In contrast to those wicked Tories with their wandering hands, we are meant to see a soft and cuddly political movement peopled by beta males wearing “This is what a feminist looks like” T-shirts, a movement that embodies diversity and equality and inclusivity and every other progressive buzzword known to man. Sadly for Jeremy Corbyn and co, the most gentle probing of the facts reveals the rank hypocrisy. There is only one party riddled with sexism and misogyny in this country, and it’s Labour.

In recent weeks five Labour MPs have been threatened with deselection by their local parties, and four of them happen to be women. Though the party has called allegations of sexism “baseless”, the shadow minister Tracy Brabin believes “an element of misogyny” is at play. One of those facing the chop, the South Shields MP Emma Lewell-Buck, is threatening to take legal action against the party over the misogynistic bullying she has allegedly endured. Another Labour MP, Helen Jones, has said that given the “culture of contempt” for women, the targeting of Lewell-Buck and others comes as no surprise. “The truth my party ignores is that women Labour MPs, however well respected they are, often face bullying and harassment in their constituency parties,” she wrote last week. Since the earliest days of the Corbyn era, comrades on the hard left have been spewing misogynistic bile online, taking down any uppity women who threaten the coming revolution. During the 2015 leadership contest Liz Kendall and Yvette Cooper were Twitter-spammed with “witch” and “c***”. Moderate female Labour MPs have become accustomed to a daily bombardment of rape and death threats from their socialist brothers.

To be fair to Corbyn, this issue long predates his leadership. The left has always had a woman problem, the sexism taking different forms according to the part of the movement it lurks in. There was the old-fashioned sexism of the old left: the swaggering, bullying trade union dinosaurs who felt that decisions should be made by men in smoke-filled rooms while women served the beer and made the sandwiches. Though things have come a long way since the days when Barbara Castle had to overcome the unions’ resistance to equal pay, it is still remarkable that the two biggest unions — Unite and Unison — have never been led by a woman.

On the hard left you find the out-and-out misogyny displayed by those keyboard Corbynistas: resentful, hateful, violent. It was displayed, too, in the fantasising about Margaret Thatcher’s death. The vitriol in all that “burn the witch” stuff could only be partly explained by the Lady’s legacy. It was her sex which really made their hackles rise.

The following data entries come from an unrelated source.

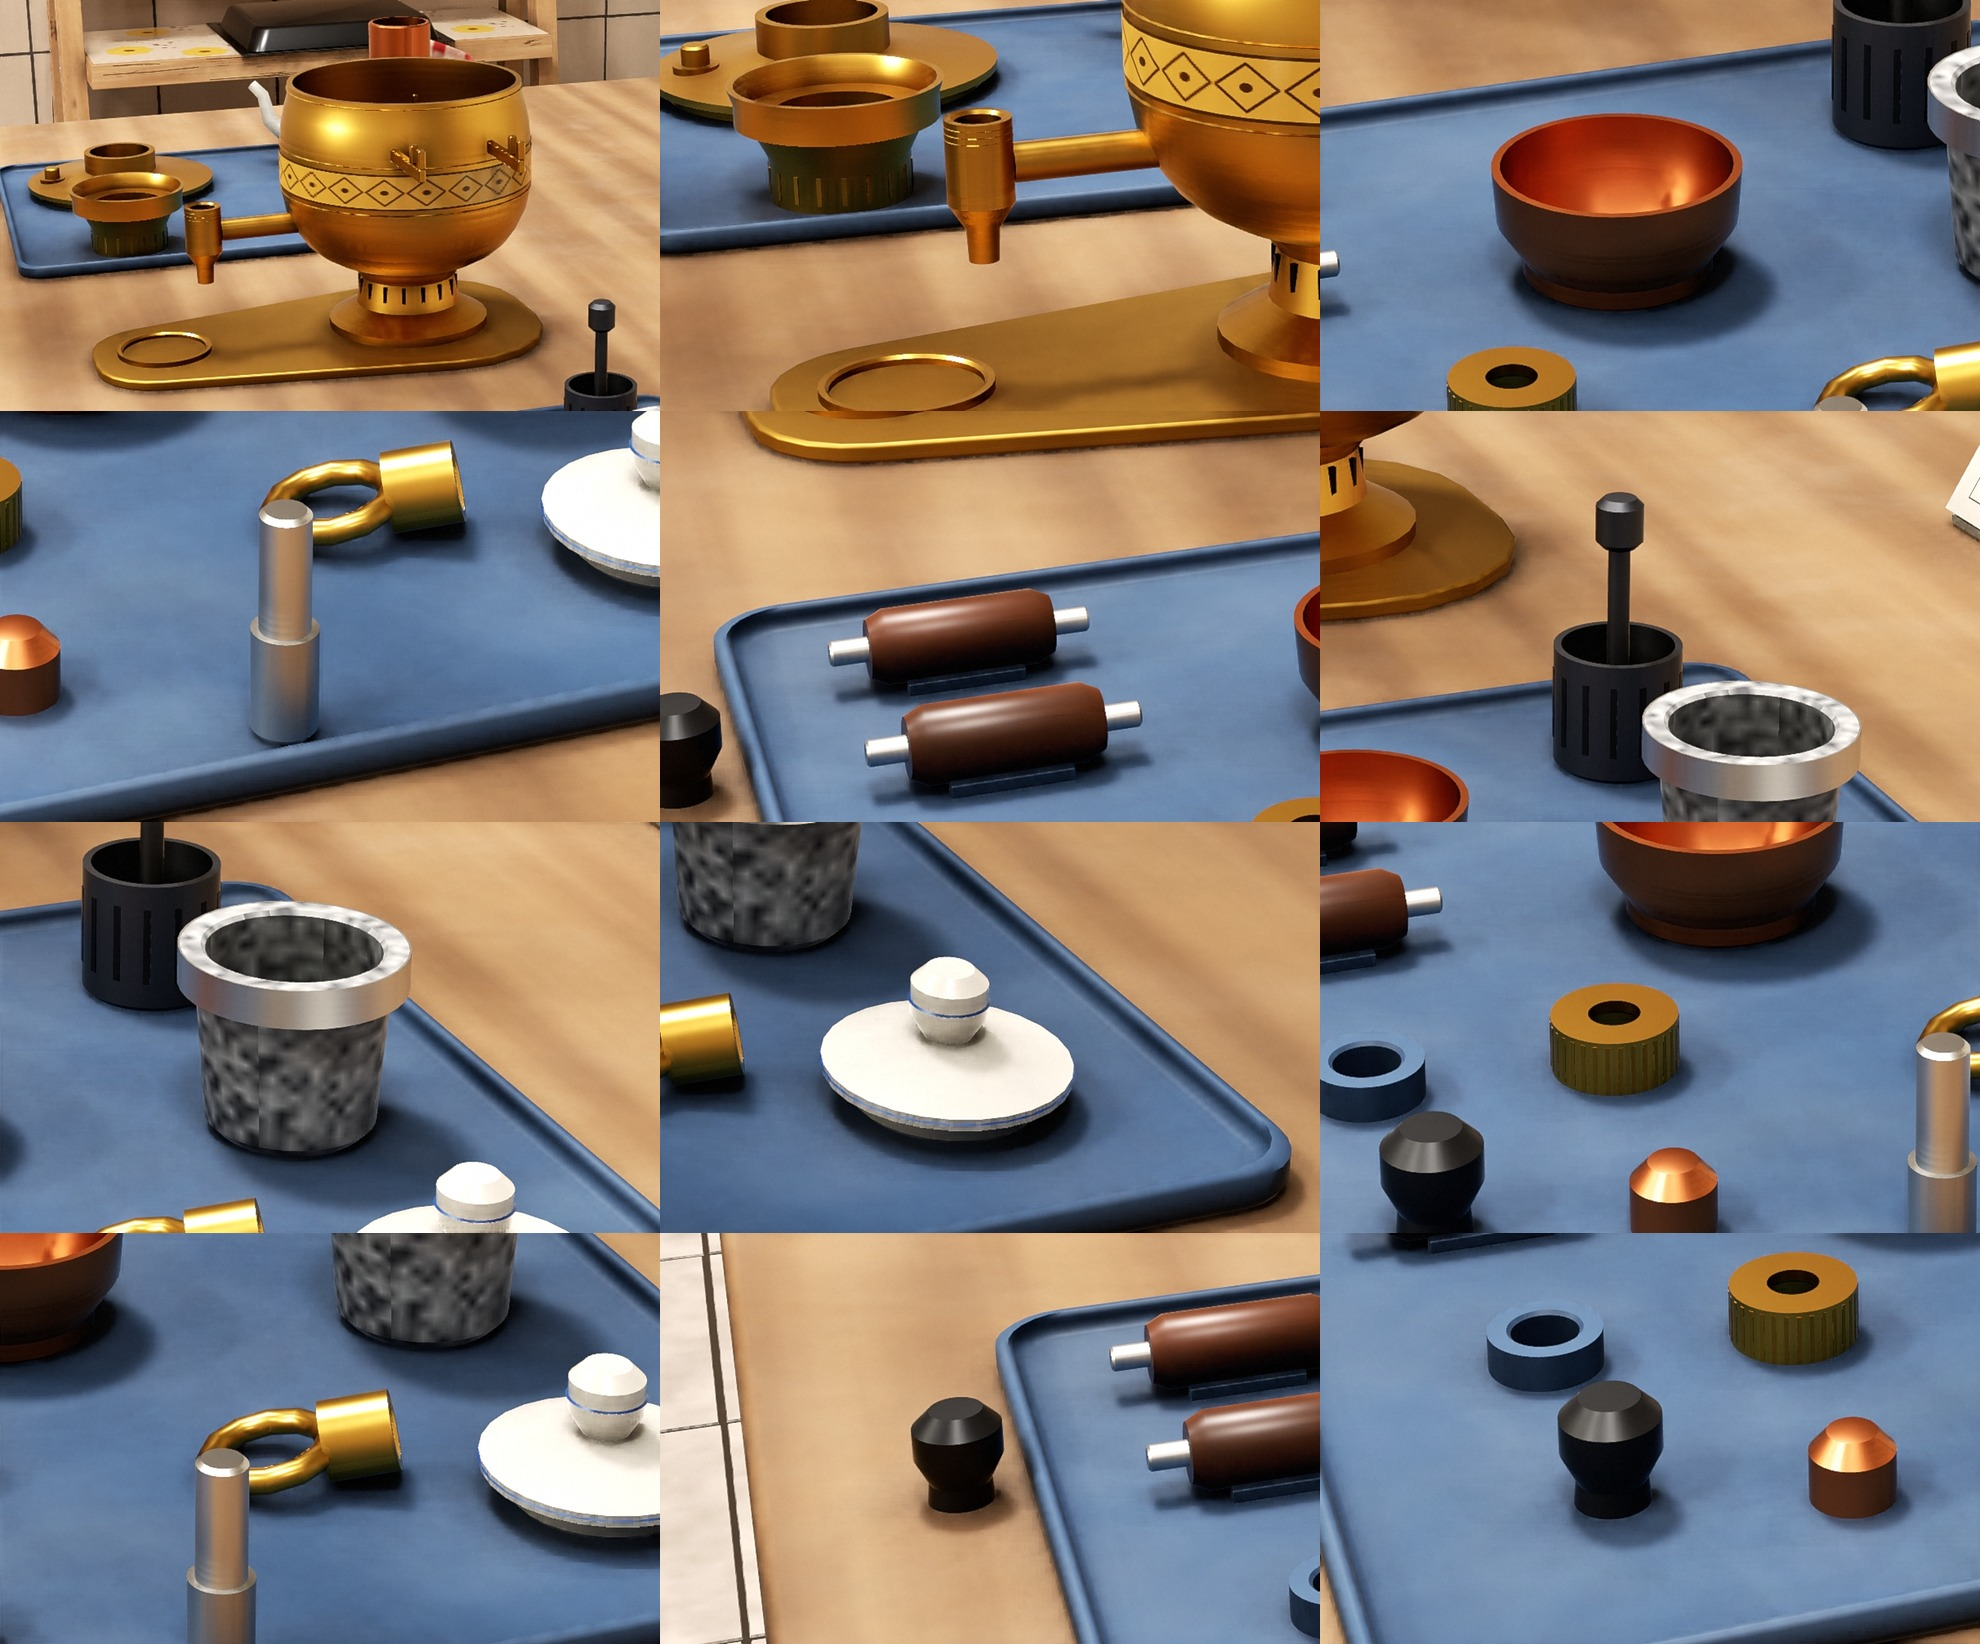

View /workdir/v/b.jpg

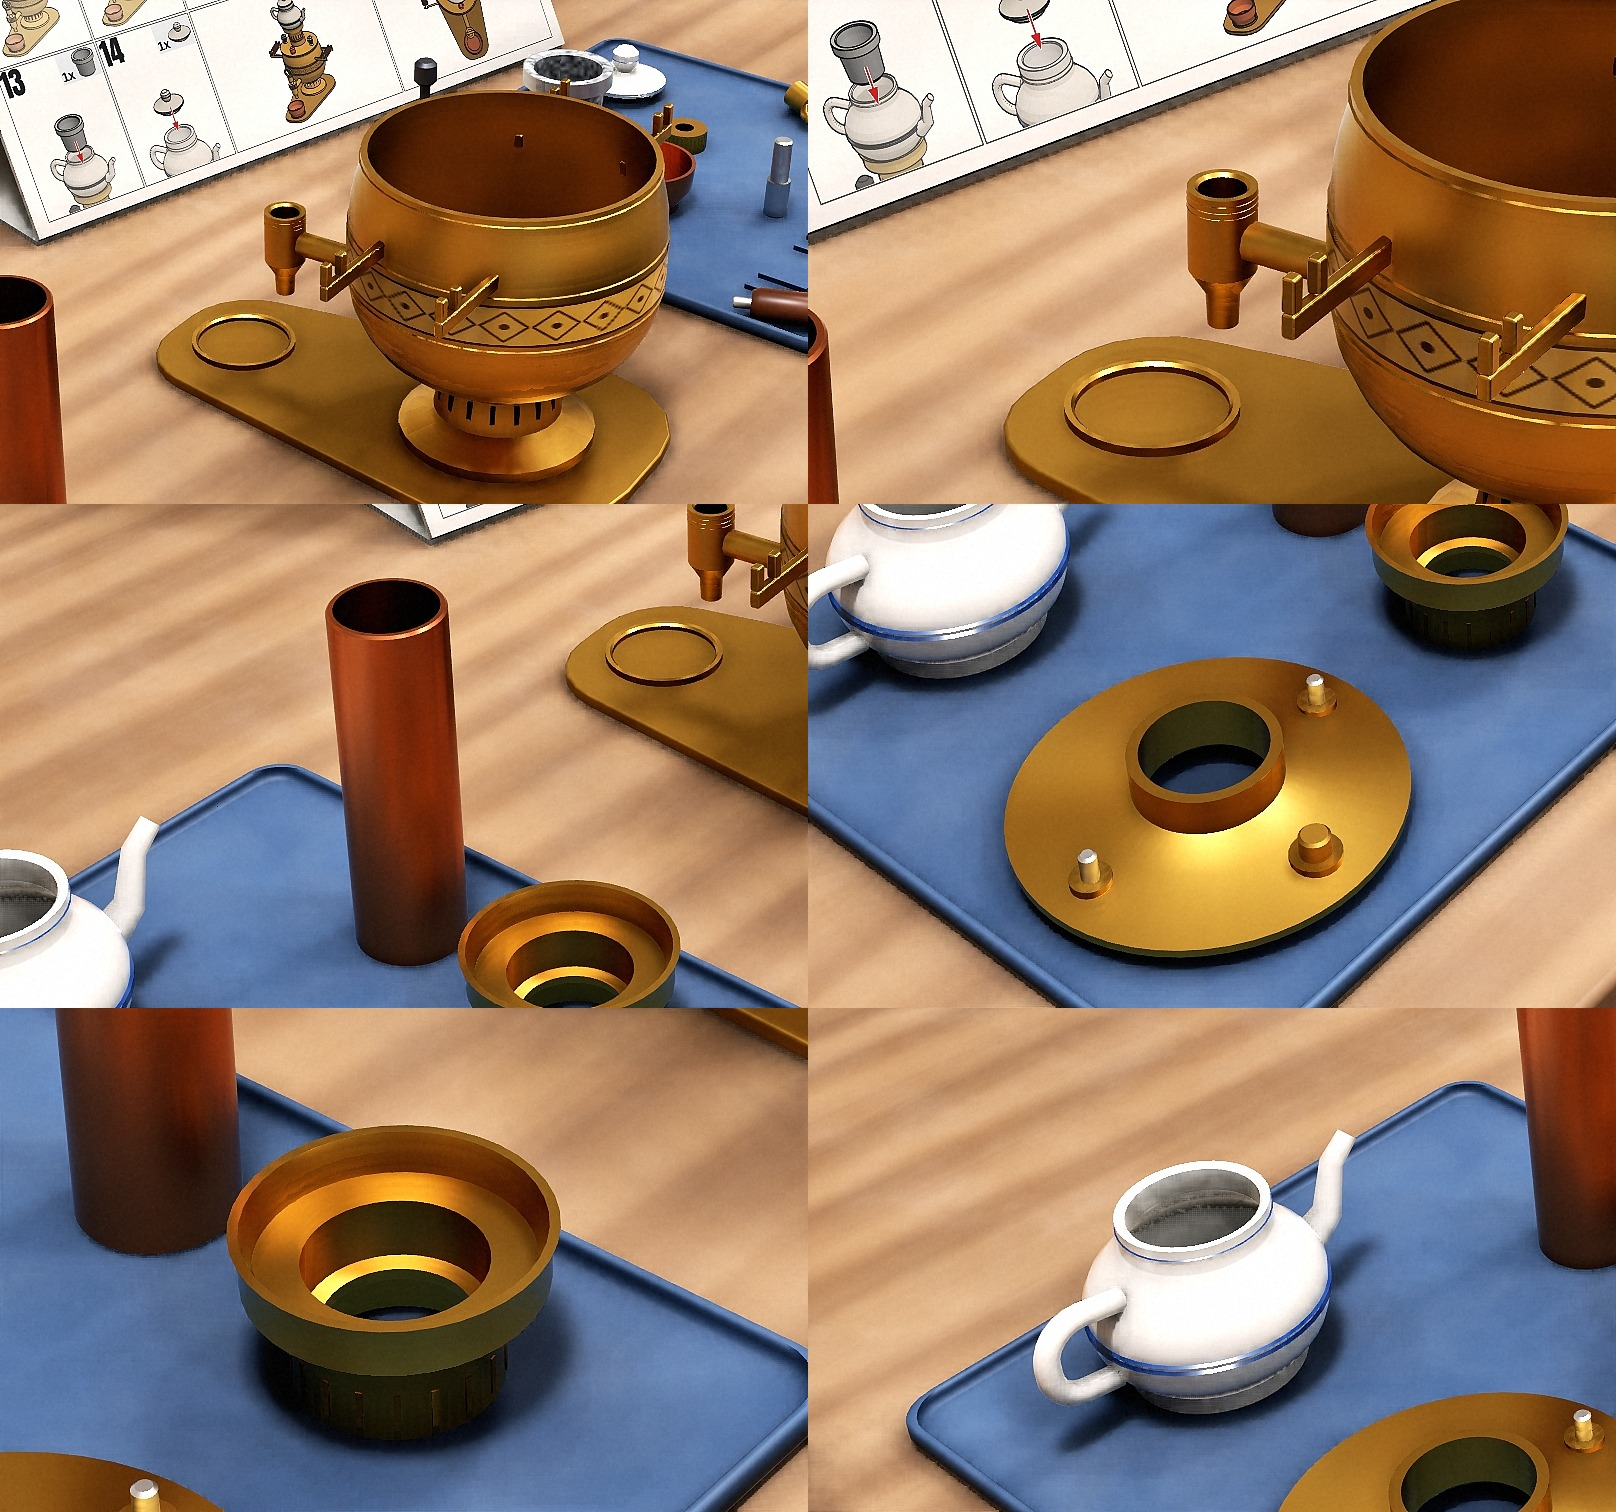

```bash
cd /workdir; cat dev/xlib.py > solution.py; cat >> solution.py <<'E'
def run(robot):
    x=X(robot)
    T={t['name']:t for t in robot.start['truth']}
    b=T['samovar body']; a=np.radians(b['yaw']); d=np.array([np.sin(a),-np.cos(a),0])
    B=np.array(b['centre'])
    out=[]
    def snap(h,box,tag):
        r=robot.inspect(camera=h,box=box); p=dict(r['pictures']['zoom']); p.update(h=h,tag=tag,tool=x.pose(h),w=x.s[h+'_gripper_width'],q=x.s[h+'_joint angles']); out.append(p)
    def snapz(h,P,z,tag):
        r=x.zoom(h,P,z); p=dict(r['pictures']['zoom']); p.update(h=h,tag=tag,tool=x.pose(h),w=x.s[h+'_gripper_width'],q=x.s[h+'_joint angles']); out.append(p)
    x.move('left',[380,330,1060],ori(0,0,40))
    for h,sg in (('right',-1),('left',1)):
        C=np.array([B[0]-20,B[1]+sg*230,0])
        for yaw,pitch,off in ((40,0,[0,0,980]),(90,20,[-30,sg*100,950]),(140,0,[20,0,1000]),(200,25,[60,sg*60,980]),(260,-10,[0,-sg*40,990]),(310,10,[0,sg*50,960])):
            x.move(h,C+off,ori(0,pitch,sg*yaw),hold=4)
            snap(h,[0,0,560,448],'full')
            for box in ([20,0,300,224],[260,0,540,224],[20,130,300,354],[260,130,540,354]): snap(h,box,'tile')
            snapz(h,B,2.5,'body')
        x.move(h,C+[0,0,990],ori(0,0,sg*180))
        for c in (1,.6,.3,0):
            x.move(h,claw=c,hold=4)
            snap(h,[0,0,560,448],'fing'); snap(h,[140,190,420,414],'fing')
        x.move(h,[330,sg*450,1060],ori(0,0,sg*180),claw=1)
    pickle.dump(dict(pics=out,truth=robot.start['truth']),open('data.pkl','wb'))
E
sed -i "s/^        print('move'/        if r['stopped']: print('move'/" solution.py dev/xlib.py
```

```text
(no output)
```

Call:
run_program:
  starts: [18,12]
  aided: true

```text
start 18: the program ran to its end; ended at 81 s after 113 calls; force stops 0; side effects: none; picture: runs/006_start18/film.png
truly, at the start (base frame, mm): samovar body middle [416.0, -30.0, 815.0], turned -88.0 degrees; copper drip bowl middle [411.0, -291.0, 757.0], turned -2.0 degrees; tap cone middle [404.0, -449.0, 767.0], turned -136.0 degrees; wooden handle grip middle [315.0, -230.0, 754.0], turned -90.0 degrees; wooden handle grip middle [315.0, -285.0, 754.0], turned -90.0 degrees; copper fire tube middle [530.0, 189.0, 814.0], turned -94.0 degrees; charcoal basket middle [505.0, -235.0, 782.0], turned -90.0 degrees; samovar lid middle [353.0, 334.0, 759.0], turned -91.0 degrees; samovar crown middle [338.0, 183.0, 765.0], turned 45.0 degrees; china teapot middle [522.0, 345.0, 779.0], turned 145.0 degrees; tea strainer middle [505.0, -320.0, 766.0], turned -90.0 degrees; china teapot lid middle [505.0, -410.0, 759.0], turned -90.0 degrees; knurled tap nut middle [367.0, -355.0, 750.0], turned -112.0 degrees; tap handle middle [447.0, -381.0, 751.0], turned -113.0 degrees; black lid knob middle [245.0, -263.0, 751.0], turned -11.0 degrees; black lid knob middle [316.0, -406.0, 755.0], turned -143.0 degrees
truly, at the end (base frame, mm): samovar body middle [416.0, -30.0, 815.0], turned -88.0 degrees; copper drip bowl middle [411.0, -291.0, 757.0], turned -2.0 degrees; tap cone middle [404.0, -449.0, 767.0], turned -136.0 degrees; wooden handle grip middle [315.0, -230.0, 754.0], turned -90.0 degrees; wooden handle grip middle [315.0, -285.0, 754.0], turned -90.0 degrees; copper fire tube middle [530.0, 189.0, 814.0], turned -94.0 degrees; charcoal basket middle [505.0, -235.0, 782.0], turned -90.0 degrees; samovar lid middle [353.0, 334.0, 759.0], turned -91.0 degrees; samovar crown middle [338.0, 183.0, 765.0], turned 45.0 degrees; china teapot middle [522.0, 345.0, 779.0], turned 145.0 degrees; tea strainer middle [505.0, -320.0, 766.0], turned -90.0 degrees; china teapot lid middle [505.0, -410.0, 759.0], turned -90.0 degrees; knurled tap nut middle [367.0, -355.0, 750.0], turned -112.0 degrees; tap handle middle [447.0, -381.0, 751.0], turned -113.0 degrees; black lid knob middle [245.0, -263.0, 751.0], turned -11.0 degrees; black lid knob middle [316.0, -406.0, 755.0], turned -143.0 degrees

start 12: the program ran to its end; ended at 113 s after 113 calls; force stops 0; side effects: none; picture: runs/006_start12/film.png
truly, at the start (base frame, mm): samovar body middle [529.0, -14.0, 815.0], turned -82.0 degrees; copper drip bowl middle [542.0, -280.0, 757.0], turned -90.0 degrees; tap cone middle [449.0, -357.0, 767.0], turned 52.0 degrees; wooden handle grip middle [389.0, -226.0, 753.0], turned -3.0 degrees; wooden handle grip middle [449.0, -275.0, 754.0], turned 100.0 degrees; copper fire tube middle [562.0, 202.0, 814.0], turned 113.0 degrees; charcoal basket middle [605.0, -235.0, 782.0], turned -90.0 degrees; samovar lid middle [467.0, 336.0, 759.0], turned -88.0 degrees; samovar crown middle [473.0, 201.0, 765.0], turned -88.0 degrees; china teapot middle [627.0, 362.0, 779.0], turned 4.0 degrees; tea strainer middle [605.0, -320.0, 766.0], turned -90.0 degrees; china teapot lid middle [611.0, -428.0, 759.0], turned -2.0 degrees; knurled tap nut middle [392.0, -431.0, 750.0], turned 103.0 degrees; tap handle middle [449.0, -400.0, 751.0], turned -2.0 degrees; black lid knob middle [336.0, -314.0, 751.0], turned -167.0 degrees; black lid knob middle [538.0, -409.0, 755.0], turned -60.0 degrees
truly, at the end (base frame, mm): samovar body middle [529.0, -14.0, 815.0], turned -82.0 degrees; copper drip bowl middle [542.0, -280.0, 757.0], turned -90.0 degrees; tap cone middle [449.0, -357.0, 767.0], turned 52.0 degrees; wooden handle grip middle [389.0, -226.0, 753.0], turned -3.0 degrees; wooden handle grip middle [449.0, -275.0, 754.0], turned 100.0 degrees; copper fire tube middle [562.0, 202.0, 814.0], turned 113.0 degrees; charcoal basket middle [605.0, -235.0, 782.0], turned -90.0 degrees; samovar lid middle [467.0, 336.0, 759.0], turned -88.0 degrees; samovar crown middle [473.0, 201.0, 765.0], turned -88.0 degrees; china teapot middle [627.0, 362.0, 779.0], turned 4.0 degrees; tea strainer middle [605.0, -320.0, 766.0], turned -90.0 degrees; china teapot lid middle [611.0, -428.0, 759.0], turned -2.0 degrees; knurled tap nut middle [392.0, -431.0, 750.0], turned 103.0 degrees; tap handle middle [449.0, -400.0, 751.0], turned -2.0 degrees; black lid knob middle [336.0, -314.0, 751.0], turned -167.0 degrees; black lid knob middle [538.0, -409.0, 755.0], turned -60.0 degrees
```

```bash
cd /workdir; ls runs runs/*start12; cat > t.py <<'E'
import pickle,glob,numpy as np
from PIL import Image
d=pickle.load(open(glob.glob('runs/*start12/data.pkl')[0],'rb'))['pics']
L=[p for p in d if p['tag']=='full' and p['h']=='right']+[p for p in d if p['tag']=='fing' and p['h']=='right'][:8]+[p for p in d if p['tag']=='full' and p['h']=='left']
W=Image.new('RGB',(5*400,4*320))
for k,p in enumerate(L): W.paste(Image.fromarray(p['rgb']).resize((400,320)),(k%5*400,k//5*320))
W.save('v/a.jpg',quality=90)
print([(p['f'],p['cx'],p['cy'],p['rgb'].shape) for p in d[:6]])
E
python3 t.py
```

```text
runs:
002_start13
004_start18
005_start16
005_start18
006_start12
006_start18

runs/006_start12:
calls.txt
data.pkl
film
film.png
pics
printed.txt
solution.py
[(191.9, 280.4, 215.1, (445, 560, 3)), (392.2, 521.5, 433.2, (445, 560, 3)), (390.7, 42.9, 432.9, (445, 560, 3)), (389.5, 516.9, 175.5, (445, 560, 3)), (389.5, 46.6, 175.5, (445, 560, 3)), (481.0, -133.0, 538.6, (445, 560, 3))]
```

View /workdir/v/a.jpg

The hard left lionises men such as Julian Assange, who spent seven years holed up in the Ecuadorean embassy in the face of sex assault allegations in Sweden; Ken Livingstone, who as London mayor welcomed Yusuf al-Qaradawi, a Muslim cleric who was accused of supporting wife-beating and the stoning of gays; Red Ken’s old mate Gerry Healy, leader of the Workers Revolutionary Party, who was accused by 26 women of “gross sexual abuse” (allegations dismissed by Livingstone as an MI5 conspiracy). How could so-called progressives have such blind spots? Because set against the great class struggle, sexism and misogyny are dismissed as bourgeois concerns. If all that matters is the revolution, then the (invariably male) heroes of that revolution must be allowed their handmaidens, their “peccadillos” and God-awful attitudes.

Labour remain the only major party not to have elected a female leader, their attitude to Labour women MPs stinks, but to be fair they are not the only party to suffer a 'women problem'.

All the major parties have had issues at one time or another. It is just that finger-pointing does not go down well, when those pointing have not resolved their own issues.